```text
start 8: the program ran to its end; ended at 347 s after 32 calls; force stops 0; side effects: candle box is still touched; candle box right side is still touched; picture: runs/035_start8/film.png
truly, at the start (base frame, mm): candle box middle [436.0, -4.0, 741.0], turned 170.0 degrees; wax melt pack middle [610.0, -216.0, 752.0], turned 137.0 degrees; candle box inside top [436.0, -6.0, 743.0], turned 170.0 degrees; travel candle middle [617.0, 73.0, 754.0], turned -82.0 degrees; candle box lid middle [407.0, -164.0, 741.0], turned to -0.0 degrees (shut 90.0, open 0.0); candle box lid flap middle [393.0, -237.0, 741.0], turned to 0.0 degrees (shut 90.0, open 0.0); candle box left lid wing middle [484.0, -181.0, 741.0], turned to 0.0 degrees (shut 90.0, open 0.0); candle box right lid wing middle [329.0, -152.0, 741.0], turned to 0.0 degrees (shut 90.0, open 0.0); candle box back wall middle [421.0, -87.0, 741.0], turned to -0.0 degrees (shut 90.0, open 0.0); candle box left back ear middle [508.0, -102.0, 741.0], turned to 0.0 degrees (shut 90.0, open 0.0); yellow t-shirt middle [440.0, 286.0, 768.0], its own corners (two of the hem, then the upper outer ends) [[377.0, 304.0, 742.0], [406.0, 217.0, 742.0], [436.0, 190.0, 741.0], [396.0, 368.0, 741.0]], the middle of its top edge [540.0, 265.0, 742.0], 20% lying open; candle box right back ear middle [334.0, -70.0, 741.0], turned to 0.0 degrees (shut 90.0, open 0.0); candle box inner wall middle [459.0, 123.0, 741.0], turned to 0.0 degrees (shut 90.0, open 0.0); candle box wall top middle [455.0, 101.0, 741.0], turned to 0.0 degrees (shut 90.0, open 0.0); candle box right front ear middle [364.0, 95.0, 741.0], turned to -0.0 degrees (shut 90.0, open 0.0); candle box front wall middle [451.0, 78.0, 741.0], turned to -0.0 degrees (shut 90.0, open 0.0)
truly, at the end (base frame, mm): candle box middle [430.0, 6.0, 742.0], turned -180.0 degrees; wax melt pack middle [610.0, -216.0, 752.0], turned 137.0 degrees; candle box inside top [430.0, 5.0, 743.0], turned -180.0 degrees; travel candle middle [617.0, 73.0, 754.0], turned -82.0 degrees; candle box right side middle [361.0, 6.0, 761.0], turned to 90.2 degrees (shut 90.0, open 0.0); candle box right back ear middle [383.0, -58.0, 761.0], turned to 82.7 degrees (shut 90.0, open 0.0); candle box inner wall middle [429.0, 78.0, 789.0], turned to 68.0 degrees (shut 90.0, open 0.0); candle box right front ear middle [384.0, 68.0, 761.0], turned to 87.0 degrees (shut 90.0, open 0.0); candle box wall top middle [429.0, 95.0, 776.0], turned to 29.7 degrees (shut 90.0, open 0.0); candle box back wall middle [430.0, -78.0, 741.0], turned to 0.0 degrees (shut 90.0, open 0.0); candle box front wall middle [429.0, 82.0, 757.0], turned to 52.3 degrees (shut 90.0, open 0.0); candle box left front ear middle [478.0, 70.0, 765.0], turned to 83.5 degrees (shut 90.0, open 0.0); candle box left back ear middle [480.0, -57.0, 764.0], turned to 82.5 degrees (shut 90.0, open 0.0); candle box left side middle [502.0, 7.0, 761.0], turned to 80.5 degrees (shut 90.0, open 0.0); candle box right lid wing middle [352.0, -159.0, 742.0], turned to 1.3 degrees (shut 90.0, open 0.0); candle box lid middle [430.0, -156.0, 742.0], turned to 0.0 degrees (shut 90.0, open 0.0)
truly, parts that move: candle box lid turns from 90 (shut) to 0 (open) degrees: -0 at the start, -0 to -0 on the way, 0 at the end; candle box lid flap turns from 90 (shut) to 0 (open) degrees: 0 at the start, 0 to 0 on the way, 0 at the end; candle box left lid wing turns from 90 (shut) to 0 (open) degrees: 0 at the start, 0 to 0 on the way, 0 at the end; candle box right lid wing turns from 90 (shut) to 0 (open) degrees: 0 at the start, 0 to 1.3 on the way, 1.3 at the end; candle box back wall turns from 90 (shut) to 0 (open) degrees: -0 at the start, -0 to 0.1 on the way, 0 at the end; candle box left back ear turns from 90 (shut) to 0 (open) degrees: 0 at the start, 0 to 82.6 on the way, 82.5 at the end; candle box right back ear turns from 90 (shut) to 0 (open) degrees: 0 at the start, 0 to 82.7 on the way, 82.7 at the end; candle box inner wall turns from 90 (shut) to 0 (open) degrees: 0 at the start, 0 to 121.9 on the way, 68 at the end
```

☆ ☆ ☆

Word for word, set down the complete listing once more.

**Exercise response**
```text
start 8: the program ran to its end; ended at 347 s after 32 calls; force stops 0; side effects: candle box is still touched; candle box right side is still touched; picture: runs/035_start8/film.png
truly, at the start (base frame, mm): candle box middle [436.0, -4.0, 741.0], turned 170.0 degrees; wax melt pack middle [610.0, -216.0, 752.0], turned 137.0 degrees; candle box inside top [436.0, -6.0, 743.0], turned 170.0 degrees; travel candle middle [617.0, 73.0, 754.0], turned -82.0 degrees; candle box lid middle [407.0, -164.0, 741.0], turned to -0.0 degrees (shut 90.0, open 0.0); candle box lid flap middle [393.0, -237.0, 741.0], turned to 0.0 degrees (shut 90.0, open 0.0); candle box left lid wing middle [484.0, -181.0, 741.0], turned to 0.0 degrees (shut 90.0, open 0.0); candle box right lid wing middle [329.0, -152.0, 741.0], turned to 0.0 degrees (shut 90.0, open 0.0); candle box back wall middle [421.0, -87.0, 741.0], turned to -0.0 degrees (shut 90.0, open 0.0); candle box left back ear middle [508.0, -102.0, 741.0], turned to 0.0 degrees (shut 90.0, open 0.0); yellow t-shirt middle [440.0, 286.0, 768.0], its own corners (two of the hem, then the upper outer ends) [[377.0, 304.0, 742.0], [406.0, 217.0, 742.0], [436.0, 190.0, 741.0], [396.0, 368.0, 741.0]], the middle of its top edge [540.0, 265.0, 742.0], 20% lying open; candle box right back ear middle [334.0, -70.0, 741.0], turned to 0.0 degrees (shut 90.0, open 0.0); candle box inner wall middle [459.0, 123.0, 741.0], turned to 0.0 degrees (shut 90.0, open 0.0); candle box wall top middle [455.0, 101.0, 741.0], turned to 0.0 degrees (shut 90.0, open 0.0); candle box right front ear middle [364.0, 95.0, 741.0], turned to -0.0 degrees (shut 90.0, open 0.0); candle box front wall middle [451.0, 78.0, 741.0], turned to -0.0 degrees (shut 90.0, open 0.0)
truly, at the end (base frame, mm): candle box middle [430.0, 6.0, 742.0], turned -180.0 degrees; wax melt pack middle [610.0, -216.0, 752.0], turned 137.0 degrees; candle box inside top [430.0, 5.0, 743.0], turned -180.0 degrees; travel candle middle [617.0, 73.0, 754.0], turned -82.0 degrees; candle box right side middle [361.0, 6.0, 761.0], turned to 90.2 degrees (shut 90.0, open 0.0); candle box right back ear middle [383.0, -58.0, 761.0], turned to 82.7 degrees (shut 90.0, open 0.0); candle box inner wall middle [429.0, 78.0, 789.0], turned to 68.0 degrees (shut 90.0, open 0.0); candle box right front ear middle [384.0, 68.0, 761.0], turned to 87.0 degrees (shut 90.0, open 0.0); candle box wall top middle [429.0, 95.0, 776.0], turned to 29.7 degrees (shut 90.0, open 0.0); candle box back wall middle [430.0, -78.0, 741.0], turned to 0.0 degrees (shut 90.0, open 0.0); candle box front wall middle [429.0, 82.0, 757.0], turned to 52.3 degrees (shut 90.0, open 0.0); candle box left front ear middle [478.0, 70.0, 765.0], turned to 83.5 degrees (shut 90.0, open 0.0); candle box left back ear middle [480.0, -57.0, 764.0], turned to 82.5 degrees (shut 90.0, open 0.0); candle box left side middle [502.0, 7.0, 761.0], turned to 80.5 degrees (shut 90.0, open 0.0); candle box right lid wing middle [352.0, -159.0, 742.0], turned to 1.3 degrees (shut 90.0, open 0.0); candle box lid middle [430.0, -156.0, 742.0], turned to 0.0 degrees (shut 90.0, open 0.0)
truly, parts that move: candle box lid turns from 90 (shut) to 0 (open) degrees: -0 at the start, -0 to -0 on the way, 0 at the end; candle box lid flap turns from 90 (shut) to 0 (open) degrees: 0 at the start, 0 to 0 on the way, 0 at the end; candle box left lid wing turns from 90 (shut) to 0 (open) degrees: 0 at the start, 0 to 0 on the way, 0 at the end; candle box right lid wing turns from 90 (shut) to 0 (open) degrees: 0 at the start, 0 to 1.3 on the way, 1.3 at the end; candle box back wall turns from 90 (shut) to 0 (open) degrees: -0 at the start, -0 to 0.1 on the way, 0 at the end; candle box left back ear turns from 90 (shut) to 0 (open) degrees: 0 at the start, 0 to 82.6 on the way, 82.5 at the end; candle box right back ear turns from 90 (shut) to 0 (open) degrees: 0 at the start, 0 to 82.7 on the way, 82.7 at the end; candle box inner wall turns from 90 (shut) to 0 (open) degrees: 0 at the start, 0 to 121.9 on the way, 68 at the end
```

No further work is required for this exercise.